Control of crossover number:
Several years ago, it seems like a lifetime, I undertook to model outbreeding depression with a computer program.  I had been exposed to the language Basic, and supposed that was the way to go.  We had been taught to lay out the logic in a diagram with arrows, squares, diamonds and so forth.  I more or less laid it out in my mind and then went to buy one of the little plastic things you used to trace out the symbols. 

I searched the shelf but could not find the familiar tool.  So I asked the fellow behind the counter.  He had no idea what I was talking about.  Times had changed.  I keep having to remind myself that the past was never constant.  Things were changing as fast way back when as they are now. 

So I asked around and was told that C++ was the best program for number crunching.  The rest would be history some day if we were going to have a history.  Never mind.  I had to teach myself the new way to lay out the logic.  Can’t say it was easy. 
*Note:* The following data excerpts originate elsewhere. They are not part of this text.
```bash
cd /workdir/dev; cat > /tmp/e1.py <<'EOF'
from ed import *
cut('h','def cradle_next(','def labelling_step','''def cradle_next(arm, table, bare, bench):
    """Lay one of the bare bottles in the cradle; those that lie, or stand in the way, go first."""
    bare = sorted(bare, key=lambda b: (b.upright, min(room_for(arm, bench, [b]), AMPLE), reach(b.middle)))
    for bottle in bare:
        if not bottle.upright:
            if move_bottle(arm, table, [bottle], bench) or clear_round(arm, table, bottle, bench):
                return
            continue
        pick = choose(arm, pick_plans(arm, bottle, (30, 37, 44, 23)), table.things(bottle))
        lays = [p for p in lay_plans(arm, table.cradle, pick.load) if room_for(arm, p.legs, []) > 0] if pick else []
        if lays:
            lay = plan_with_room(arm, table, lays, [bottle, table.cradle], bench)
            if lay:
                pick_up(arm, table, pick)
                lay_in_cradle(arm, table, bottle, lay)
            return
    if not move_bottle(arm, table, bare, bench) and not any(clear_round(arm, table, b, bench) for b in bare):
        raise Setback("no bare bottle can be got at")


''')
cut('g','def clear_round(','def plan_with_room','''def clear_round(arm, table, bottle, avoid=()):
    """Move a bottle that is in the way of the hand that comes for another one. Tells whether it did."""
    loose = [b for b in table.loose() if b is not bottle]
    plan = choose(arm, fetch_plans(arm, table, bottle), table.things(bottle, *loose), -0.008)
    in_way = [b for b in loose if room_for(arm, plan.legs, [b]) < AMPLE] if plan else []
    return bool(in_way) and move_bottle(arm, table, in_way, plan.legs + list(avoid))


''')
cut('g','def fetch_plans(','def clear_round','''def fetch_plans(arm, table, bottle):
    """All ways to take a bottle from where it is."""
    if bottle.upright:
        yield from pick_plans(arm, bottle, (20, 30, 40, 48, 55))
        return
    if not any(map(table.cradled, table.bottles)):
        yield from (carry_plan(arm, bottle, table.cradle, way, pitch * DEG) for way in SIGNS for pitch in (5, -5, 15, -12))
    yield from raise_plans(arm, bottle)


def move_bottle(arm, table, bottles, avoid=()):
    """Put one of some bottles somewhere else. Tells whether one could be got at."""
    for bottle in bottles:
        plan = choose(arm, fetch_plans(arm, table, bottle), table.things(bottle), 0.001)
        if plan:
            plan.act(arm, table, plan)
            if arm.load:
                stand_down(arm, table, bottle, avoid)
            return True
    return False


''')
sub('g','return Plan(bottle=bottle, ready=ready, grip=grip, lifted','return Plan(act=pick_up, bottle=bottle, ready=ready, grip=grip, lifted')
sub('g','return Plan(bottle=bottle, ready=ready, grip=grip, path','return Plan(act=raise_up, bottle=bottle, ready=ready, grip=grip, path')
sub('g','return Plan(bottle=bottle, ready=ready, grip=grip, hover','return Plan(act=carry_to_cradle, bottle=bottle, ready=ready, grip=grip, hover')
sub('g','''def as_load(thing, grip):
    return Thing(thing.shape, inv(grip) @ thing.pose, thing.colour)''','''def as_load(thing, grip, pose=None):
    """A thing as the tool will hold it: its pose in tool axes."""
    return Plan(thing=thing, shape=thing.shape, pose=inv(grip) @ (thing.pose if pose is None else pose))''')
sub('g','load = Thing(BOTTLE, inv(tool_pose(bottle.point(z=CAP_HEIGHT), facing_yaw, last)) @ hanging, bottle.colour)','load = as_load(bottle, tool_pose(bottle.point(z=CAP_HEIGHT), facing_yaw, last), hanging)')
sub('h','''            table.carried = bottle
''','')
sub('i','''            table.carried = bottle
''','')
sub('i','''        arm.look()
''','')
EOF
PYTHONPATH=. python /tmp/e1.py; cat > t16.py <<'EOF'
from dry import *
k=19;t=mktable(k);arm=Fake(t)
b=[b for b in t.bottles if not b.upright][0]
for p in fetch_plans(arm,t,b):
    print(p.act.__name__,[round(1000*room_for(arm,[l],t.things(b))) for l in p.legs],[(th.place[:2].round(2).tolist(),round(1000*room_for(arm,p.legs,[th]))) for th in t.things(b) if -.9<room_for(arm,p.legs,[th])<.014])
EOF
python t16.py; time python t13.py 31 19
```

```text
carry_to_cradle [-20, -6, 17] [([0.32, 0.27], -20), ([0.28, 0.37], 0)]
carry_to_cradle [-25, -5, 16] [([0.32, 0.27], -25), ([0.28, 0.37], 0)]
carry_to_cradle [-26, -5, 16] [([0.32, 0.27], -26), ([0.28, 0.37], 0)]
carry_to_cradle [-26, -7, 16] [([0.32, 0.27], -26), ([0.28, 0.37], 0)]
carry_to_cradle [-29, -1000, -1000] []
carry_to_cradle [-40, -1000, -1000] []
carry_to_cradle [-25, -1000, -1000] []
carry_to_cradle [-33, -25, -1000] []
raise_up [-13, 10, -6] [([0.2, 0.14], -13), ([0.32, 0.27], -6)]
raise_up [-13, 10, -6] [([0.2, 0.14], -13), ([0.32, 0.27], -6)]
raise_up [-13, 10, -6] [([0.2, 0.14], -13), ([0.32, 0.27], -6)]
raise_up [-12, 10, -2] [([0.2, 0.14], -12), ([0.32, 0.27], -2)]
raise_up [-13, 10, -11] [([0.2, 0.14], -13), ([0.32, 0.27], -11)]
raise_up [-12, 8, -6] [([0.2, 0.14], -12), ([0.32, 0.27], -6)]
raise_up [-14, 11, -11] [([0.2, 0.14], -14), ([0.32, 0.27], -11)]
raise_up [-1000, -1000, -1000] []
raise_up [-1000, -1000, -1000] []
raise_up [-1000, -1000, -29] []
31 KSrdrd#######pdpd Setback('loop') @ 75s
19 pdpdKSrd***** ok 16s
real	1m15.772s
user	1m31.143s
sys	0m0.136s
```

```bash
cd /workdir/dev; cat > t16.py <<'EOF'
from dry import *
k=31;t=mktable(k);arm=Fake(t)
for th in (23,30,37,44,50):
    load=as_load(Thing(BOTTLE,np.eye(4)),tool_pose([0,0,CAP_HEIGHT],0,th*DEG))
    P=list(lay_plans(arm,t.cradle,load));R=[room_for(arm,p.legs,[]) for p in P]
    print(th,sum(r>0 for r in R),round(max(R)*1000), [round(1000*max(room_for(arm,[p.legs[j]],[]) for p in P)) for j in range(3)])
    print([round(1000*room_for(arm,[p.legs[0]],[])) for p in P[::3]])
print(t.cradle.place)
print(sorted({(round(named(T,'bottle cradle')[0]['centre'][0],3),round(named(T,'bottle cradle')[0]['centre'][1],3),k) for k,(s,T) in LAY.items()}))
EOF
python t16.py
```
So I cudgeled my brains.  The big break through was when, yes, I could actually create a virtual population with virtual genes and follow it over time.  Then I started fooling around with mutations and fertility.  I suppose I made every mistake that was possible, including bad logical assumptions, bad spellings, typos and simply getting lost.  At its height the monster was working in more than two dozen dimensions and was about twelve ply.  That means there would be a logical circuit containing a logical circuit that contained … you get the picture.

Lucky old Einstein.  He only had thirteen dimensions and they were all the same kind of animal.  These were pretty much all different.  And while relativity is laid out in equations that are the same every time, these were generally probability distributions that had to be run instance by instance and no two runs were alike. 

All right.  I managed to simplify it.  I began to get answers. 

“Right,” I said, “Now we shall run a number of populations and see that the smaller population is more fertile.” 

“Wrong,” said the computer.  “The larger is more fertile.”  I heaved and hoed and tried everything I could think of.  In the end it was a typo that worked.  I hadn’t even thought that was a plausible direction. 

But I had evidence that could not be denied, and if there is an effect then there must be a cause.

I should have written down the psychosomatic symptoms I ran through.  Couldn’t sleep.  Couldn’t wake up.  Couldn’t eat.  Always hungry.  The flesh crawlies.  The horrors.  Nightmares.  Dry heaves.  Nosebleeds.  I think I burned out a half dozen computers; in those days they weren’t designed to be hammered on the way I was doing. 

Year after year the computer said, “You’re wrong you’re wrong you’re wrong you’re wrong just like everybody says.” 

In the middle of all that I got the notion that the secret might be in recombination.  Usually when a cell divides each daughter cell gets a copy of every chromosome the parent cell has.  But when the result is to be an egg or sperm there are two replications without making any more chromosomes so that each daughter egg or sperm gets a half set.  Mostly the chromosomes occur in pairs and during meiosis homologous chromosomes twist around each other and sometimes break and rejoin, so that aaaaaaaaaa and bbbbbbbbbb become aaaabbbbbb bbbbaaaaaa so to speak.  This is crossing over.  The fact that some of the a’s are now on the same chromosome as some of the b’s is called recombination. 

So I built in the ability to have crossing over.  I could control the rate at which it occurred.  It only made matters worse.  The more crossing over I called for the greater the advantage of the large population over the smaller one.  When I finally got the rough number of crossing over events that occurred it became obvious that my little desktop bit cruncher could not possibly handle it so I dropped it. 

But I did get firmly in mind that there is indeed an effect of crossing over rate and fertility.  And now there is an article (Simona Rosu et al. Robust Crossover Assurance and Regulated Interhomolog Access Maintain Meiotic Crossover Number SCIENCE vol. 334 no. 6060 December 2, 2011 page 1286) that tells us yes indeed the rate must be important because it is tightly regulated.